Abstract

ABSTRACT Purpose To investigate health disparities in racial and ethnic minorities with dry eye. Methods Medical records were reviewed for demographics, socioeconomic factors, treatments, and objective dry eye parameters. Race/ethnicity was self-reported as delineated by the U.S. Census. The reference group comprised of randomly selected White patients, with number equal to the largest minority group. Results The study included 465 patients (157 Black, 157 White, 85 Asian, and 66 Hispanic). Compared to White (3.2%) patients, larger proportion of minorities used Medicaid or lacked health insurance (Black 8.3%, P = .054; Asian 10.6%, P = .019; Hispanic 18.2%, P < .001).

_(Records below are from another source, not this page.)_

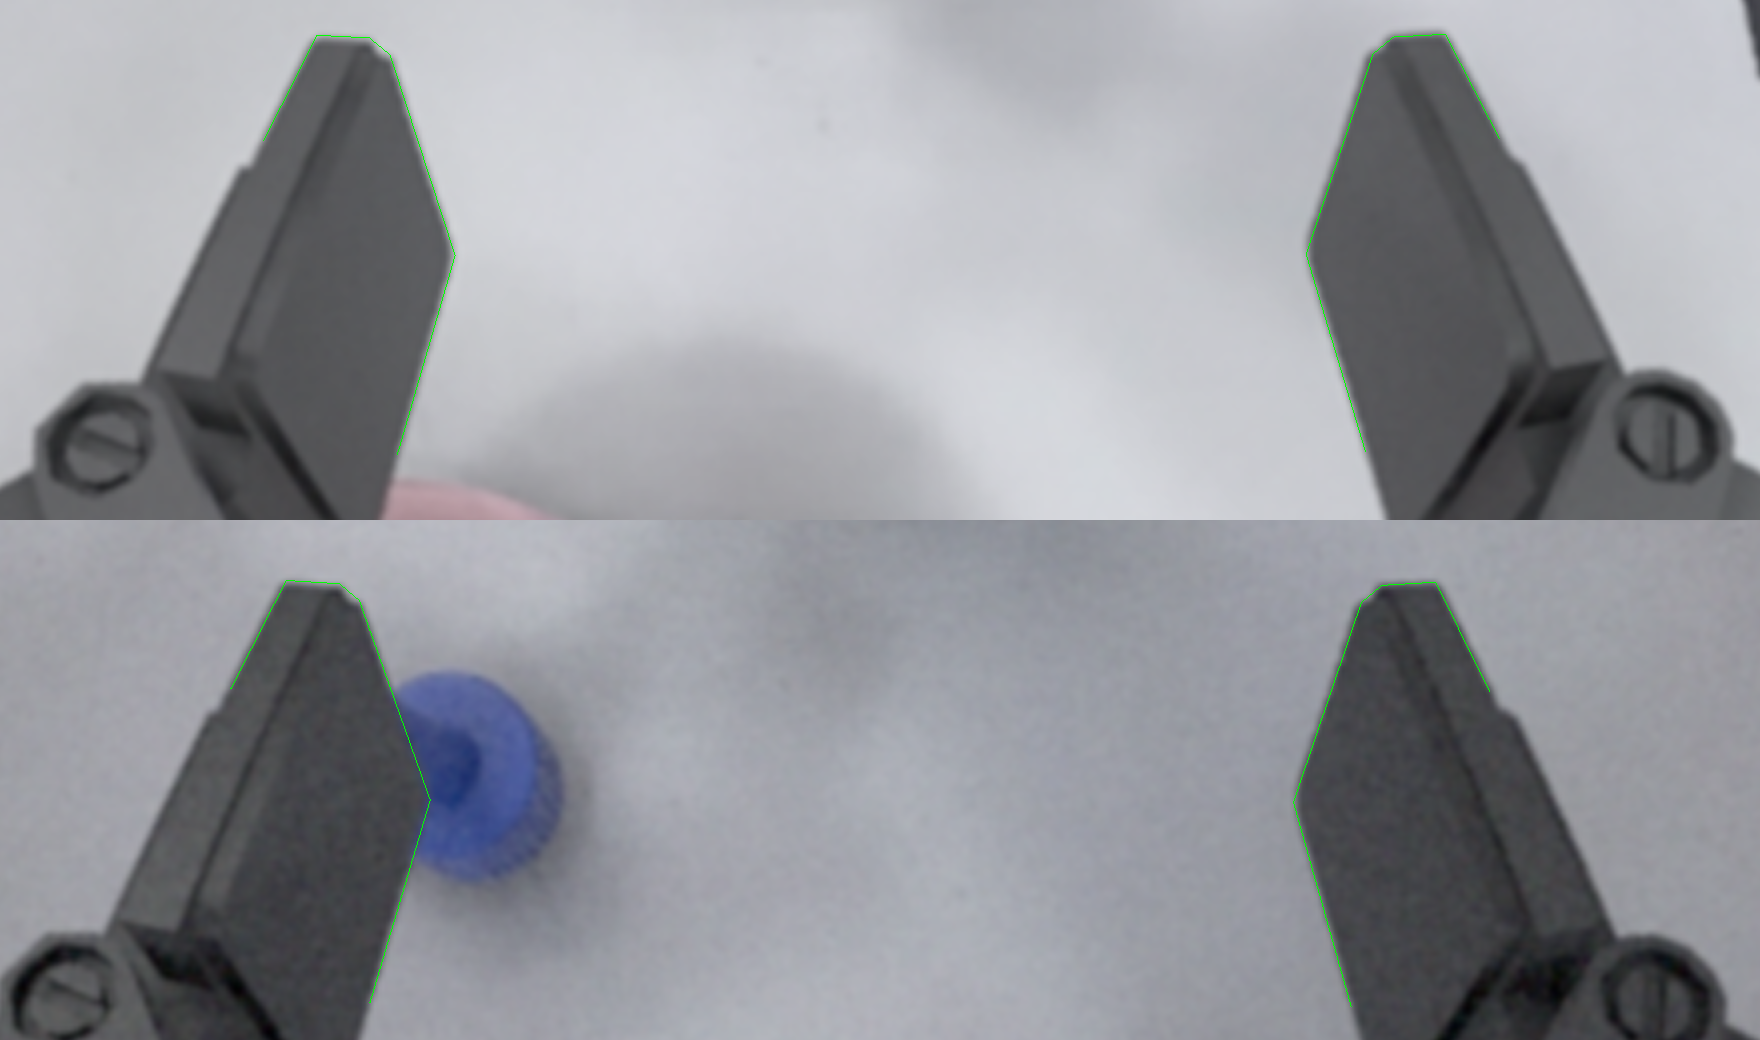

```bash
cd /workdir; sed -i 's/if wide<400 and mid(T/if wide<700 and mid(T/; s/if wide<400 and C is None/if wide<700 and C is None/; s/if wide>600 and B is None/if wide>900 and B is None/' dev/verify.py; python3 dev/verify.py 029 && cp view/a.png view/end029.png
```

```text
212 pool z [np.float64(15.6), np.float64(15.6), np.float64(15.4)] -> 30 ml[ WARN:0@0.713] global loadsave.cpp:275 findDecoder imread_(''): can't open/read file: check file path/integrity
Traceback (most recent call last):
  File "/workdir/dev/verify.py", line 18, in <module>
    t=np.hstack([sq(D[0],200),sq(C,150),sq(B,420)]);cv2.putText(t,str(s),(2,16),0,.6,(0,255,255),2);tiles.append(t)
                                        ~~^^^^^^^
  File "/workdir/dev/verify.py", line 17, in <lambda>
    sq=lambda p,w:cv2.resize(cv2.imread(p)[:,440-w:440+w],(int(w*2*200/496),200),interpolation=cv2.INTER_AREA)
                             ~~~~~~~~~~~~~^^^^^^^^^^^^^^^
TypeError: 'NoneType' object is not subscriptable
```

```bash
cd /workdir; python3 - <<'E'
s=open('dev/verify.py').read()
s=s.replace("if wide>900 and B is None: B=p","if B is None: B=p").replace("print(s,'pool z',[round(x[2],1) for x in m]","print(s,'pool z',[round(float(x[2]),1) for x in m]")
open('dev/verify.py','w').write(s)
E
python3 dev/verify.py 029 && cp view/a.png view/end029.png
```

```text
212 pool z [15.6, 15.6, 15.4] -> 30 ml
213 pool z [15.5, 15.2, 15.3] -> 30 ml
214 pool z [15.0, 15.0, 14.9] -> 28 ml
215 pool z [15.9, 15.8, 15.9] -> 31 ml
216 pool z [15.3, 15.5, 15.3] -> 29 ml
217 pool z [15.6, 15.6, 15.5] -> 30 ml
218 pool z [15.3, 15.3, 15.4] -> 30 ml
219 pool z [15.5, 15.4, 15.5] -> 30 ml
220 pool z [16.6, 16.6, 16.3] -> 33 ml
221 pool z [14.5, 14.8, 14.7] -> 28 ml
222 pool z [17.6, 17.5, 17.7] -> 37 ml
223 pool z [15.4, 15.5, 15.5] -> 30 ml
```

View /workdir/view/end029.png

Black and Hispanic patients had lower estimated median household income than Whites (White $98,472, Black $75,554, P < .001; Asian $105,503, P = .088; Hispanic $86,839, P = .030). Prior to presentation, fewer minority patients received prescription treatments or procedures (White 61.8%; Black 30.6%, P < .001; Asian 43.5%, P = .006; Hispanic 43.9%, P = .014). Although at baseline visit minorities had worse mean conjunctival (White, 1.7; Black 2.2, P = .136, Asian 2.4, P = .022; Hispanic 2.6, P = .005) and corneal staining scores (White, 1.6; Black 2.5, P < .001; Asian 2.3, P = .003; Hispanic 2.4, P = .001), no differences were noted at final visit. Conclusion Minorities presented with worse objective dry eye parameters, and less prior dry eye care. Income and health care access may not fully explain the observed undertreatment at presentation. Differential management by eye care providers and patient attitudes warrant further investigation.